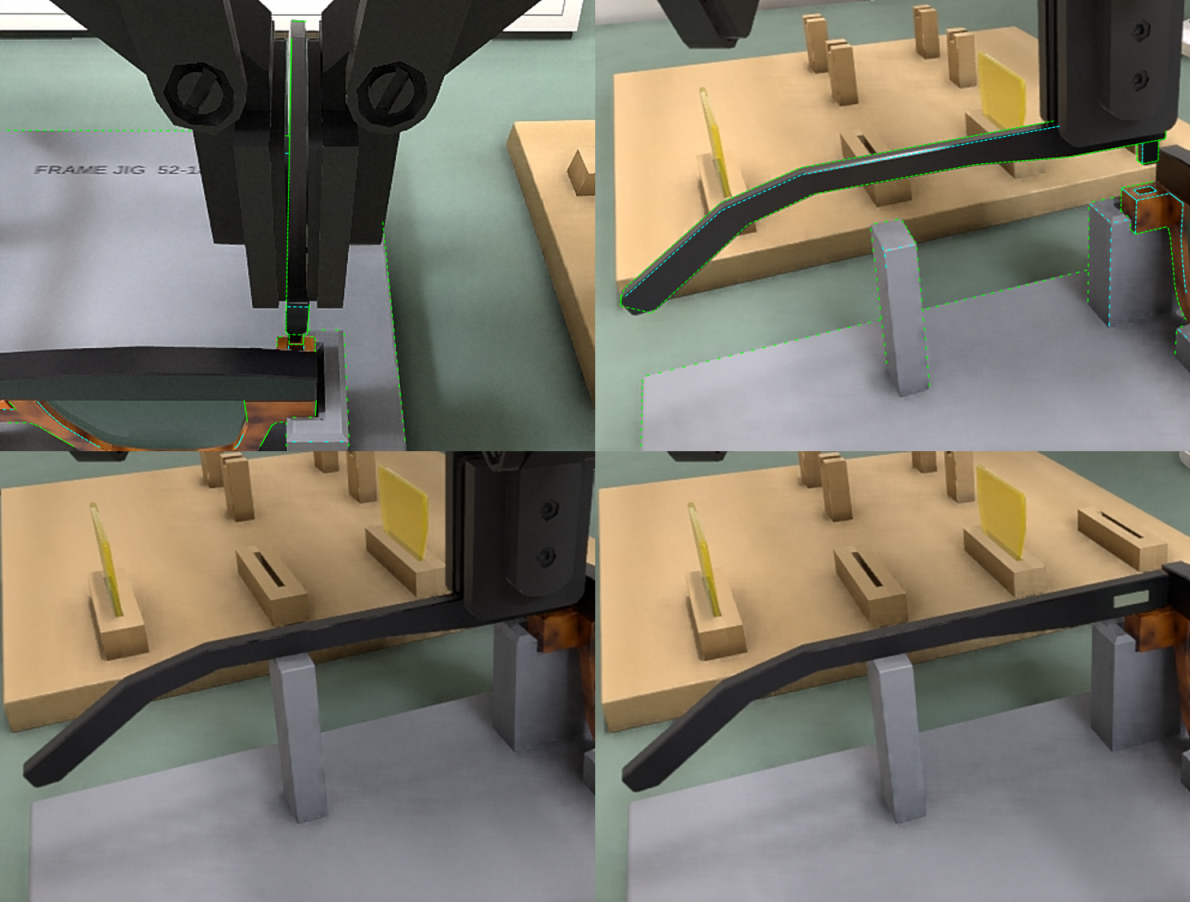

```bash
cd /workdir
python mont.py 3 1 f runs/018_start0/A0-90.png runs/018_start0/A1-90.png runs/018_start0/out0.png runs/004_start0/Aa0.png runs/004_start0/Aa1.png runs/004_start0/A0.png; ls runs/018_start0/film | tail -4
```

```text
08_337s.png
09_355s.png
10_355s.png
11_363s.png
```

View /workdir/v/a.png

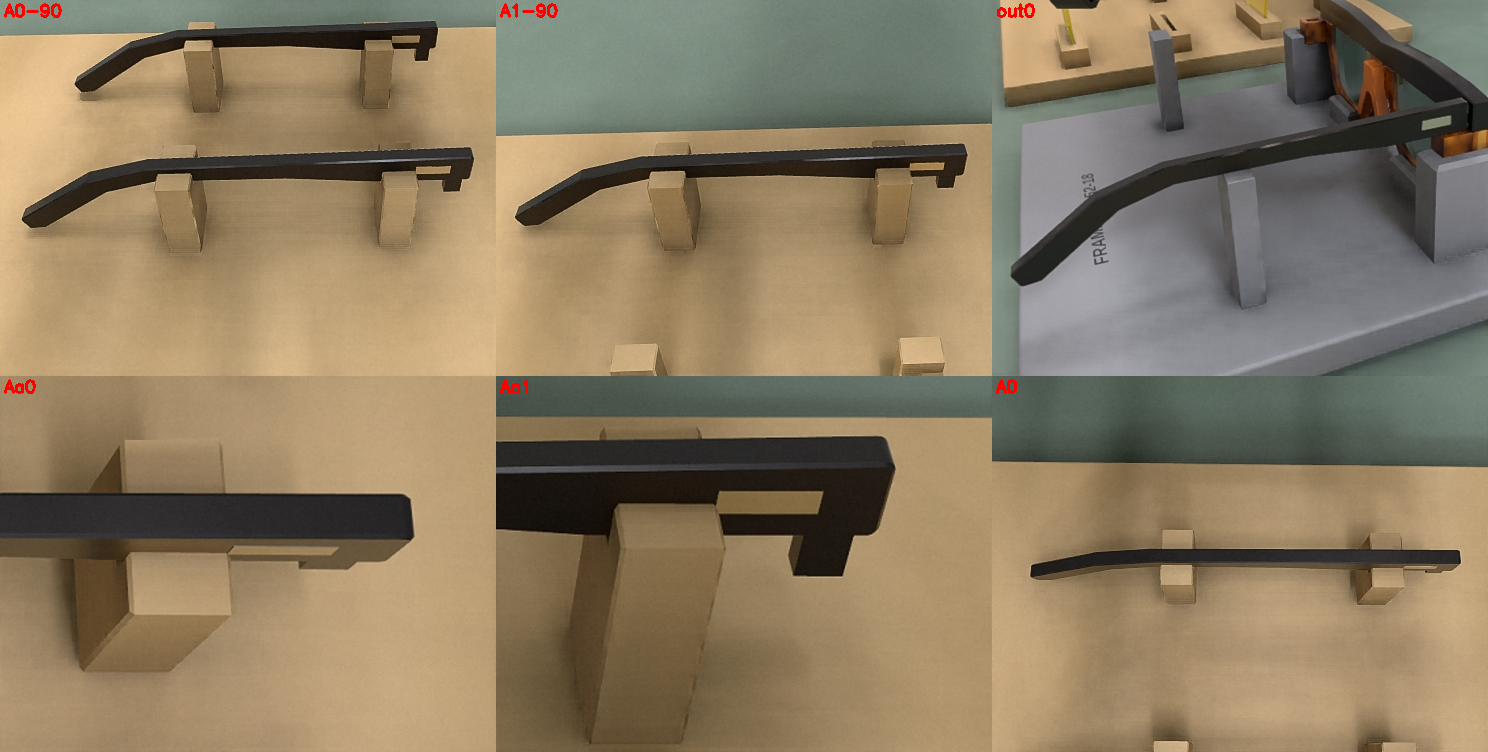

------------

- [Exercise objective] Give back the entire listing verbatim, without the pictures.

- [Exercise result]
```bash
cd /workdir
python mont.py 3 1 f runs/018_start0/A0-90.png runs/018_start0/A1-90.png runs/018_start0/out0.png runs/004_start0/Aa0.png runs/004_start0/Aa1.png runs/004_start0/A0.png; ls runs/018_start0/film | tail -4
```

```text
08_337s.png
09_355s.png
10_355s.png
11_363s.png
```

View /workdir/v/a.png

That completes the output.